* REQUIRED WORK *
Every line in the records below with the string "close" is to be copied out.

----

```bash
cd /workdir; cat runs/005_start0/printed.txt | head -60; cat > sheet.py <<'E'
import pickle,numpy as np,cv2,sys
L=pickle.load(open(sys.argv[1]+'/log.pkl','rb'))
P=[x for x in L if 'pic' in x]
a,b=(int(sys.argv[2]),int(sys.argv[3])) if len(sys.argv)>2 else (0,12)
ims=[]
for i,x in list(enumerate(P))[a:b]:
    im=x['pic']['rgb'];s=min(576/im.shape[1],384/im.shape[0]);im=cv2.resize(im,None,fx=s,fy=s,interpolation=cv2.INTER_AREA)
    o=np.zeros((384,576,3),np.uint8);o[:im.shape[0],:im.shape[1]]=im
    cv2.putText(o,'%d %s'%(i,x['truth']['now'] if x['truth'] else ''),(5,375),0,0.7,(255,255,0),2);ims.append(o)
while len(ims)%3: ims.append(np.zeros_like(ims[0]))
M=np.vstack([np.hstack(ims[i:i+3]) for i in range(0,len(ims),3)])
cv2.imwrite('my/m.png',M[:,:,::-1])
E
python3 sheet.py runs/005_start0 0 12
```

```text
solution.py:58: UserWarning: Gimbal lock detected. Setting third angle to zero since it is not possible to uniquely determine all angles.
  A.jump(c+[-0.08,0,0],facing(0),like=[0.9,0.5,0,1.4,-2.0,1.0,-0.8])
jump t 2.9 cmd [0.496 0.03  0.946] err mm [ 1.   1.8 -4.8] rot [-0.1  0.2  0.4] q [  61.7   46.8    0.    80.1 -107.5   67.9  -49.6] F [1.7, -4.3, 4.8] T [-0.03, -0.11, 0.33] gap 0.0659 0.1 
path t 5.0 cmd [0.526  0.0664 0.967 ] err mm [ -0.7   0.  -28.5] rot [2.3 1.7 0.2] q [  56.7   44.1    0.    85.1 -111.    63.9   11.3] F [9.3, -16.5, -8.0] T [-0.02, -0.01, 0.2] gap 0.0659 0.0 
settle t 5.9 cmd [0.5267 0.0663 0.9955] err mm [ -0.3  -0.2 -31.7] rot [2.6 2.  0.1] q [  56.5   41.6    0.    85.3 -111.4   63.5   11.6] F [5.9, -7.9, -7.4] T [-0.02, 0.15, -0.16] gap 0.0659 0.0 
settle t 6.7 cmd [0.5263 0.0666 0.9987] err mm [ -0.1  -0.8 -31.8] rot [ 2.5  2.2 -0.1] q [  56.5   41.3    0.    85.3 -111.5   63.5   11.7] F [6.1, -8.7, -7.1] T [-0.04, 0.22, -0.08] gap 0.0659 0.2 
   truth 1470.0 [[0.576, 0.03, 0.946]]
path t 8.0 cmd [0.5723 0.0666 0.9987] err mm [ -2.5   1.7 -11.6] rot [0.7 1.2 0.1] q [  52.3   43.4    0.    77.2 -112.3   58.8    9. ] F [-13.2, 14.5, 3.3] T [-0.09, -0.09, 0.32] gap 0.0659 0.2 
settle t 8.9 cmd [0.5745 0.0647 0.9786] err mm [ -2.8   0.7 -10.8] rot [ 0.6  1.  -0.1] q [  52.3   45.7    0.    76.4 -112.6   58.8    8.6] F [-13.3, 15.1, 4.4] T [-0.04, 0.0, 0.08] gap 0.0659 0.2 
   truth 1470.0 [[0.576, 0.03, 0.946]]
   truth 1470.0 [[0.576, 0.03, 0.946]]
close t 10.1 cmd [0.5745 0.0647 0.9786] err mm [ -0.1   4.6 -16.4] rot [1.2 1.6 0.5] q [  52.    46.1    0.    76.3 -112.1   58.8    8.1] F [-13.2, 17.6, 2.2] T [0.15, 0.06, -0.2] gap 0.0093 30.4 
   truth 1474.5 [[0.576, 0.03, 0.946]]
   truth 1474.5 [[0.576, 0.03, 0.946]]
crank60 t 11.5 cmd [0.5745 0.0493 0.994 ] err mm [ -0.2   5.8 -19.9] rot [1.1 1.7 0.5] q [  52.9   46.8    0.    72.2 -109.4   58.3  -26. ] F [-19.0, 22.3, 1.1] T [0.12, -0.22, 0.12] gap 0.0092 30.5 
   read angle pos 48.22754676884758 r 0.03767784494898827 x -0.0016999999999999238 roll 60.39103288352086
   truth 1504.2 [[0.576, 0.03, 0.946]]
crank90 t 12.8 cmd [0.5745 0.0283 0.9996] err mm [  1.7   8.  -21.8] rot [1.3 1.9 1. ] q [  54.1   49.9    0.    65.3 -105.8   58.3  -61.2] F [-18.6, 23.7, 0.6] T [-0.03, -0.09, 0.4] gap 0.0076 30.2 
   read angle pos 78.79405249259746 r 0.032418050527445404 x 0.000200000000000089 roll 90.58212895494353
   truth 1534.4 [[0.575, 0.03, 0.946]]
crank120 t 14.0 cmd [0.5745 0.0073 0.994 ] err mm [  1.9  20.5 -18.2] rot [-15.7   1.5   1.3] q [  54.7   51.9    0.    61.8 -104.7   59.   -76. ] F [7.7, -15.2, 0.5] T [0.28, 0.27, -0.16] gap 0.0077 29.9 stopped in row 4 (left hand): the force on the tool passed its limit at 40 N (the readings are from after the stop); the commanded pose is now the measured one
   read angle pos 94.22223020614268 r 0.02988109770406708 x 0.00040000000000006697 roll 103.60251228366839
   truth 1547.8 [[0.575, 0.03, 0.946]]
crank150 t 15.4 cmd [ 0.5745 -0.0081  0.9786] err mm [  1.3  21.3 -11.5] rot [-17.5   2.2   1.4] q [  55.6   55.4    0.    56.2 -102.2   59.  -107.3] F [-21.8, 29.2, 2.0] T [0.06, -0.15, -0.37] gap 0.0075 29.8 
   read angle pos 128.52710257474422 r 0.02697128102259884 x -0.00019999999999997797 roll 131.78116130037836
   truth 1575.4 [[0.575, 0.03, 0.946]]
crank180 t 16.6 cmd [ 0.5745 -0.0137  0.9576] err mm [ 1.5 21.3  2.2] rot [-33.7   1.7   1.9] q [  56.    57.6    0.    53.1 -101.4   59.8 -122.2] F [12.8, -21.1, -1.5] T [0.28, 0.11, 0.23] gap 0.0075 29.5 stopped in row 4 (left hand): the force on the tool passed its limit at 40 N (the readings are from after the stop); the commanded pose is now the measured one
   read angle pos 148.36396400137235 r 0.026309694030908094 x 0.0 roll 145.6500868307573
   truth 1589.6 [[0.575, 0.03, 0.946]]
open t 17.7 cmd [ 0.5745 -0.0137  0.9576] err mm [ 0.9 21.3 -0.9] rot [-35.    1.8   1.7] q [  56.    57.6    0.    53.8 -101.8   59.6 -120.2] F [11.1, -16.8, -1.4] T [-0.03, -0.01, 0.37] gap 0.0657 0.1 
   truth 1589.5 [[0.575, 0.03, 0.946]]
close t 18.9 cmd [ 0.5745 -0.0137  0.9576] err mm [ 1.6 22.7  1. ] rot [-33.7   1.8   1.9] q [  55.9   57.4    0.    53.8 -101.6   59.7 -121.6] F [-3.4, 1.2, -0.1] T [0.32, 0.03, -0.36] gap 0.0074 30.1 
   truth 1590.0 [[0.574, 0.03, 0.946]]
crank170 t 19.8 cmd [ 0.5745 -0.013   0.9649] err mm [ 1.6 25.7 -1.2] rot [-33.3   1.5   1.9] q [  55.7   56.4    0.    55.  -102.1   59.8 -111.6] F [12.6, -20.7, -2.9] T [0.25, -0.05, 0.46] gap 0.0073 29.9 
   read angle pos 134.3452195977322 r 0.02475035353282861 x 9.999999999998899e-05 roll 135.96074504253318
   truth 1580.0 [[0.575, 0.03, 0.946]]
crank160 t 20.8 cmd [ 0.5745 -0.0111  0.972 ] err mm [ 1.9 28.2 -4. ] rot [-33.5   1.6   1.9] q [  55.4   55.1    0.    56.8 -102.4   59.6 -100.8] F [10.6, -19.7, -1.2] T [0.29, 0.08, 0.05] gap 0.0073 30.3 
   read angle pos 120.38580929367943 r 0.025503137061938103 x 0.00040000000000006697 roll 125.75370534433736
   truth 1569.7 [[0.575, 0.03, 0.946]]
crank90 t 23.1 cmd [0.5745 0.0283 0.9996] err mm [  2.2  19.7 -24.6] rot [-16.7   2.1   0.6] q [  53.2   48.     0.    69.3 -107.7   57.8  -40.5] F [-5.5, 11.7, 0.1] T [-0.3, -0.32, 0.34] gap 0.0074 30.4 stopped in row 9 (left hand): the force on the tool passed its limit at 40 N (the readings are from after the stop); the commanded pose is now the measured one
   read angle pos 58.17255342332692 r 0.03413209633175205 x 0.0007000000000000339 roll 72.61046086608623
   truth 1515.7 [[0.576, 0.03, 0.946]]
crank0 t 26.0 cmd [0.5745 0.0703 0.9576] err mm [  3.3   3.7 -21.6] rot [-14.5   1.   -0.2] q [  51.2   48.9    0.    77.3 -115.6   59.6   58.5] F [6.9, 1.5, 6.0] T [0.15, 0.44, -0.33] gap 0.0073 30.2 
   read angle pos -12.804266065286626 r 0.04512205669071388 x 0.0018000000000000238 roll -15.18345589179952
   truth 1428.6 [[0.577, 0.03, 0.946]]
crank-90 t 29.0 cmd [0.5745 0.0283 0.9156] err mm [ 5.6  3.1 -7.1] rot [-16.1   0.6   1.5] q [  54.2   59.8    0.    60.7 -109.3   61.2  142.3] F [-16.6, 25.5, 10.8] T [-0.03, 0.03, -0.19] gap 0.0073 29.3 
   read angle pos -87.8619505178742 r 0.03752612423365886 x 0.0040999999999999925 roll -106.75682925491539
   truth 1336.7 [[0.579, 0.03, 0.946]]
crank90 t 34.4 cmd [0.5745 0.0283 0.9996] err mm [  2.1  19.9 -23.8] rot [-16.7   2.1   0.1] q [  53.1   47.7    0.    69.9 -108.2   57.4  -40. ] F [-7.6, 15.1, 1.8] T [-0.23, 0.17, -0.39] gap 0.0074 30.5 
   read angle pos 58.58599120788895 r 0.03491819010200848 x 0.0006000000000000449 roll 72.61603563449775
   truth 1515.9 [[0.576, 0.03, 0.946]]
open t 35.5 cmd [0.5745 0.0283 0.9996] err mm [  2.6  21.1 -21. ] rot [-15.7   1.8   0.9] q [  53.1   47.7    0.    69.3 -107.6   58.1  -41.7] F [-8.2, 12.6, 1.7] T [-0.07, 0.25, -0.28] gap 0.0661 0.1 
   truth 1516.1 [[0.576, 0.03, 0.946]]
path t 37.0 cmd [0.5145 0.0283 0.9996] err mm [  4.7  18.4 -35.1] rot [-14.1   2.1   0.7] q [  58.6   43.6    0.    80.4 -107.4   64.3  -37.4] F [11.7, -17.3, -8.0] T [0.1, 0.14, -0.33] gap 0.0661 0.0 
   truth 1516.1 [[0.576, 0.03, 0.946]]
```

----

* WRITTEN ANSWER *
close t 10.1 cmd [0.5745 0.0647 0.9786] err mm [ -0.1   4.6 -16.4] rot [1.2 1.6 0.5] q [  52.    46.1    0.    76.3 -112.1   58.8    8.1] F [-13.2, 17.6, 2.2] T [0.15, 0.06, -0.2] gap 0.0093 30.4 
close t 18.9 cmd [ 0.5745 -0.0137  0.9576] err mm [ 1.6 22.7  1. ] rot [-33.7   1.8   1.9] q [  55.9   57.4    0.    53.8 -101.6   59.7 -121.6] F [-3.4, 1.2, -0.1] T [0.32, 0.03, -0.36] gap 0.0074 30.1 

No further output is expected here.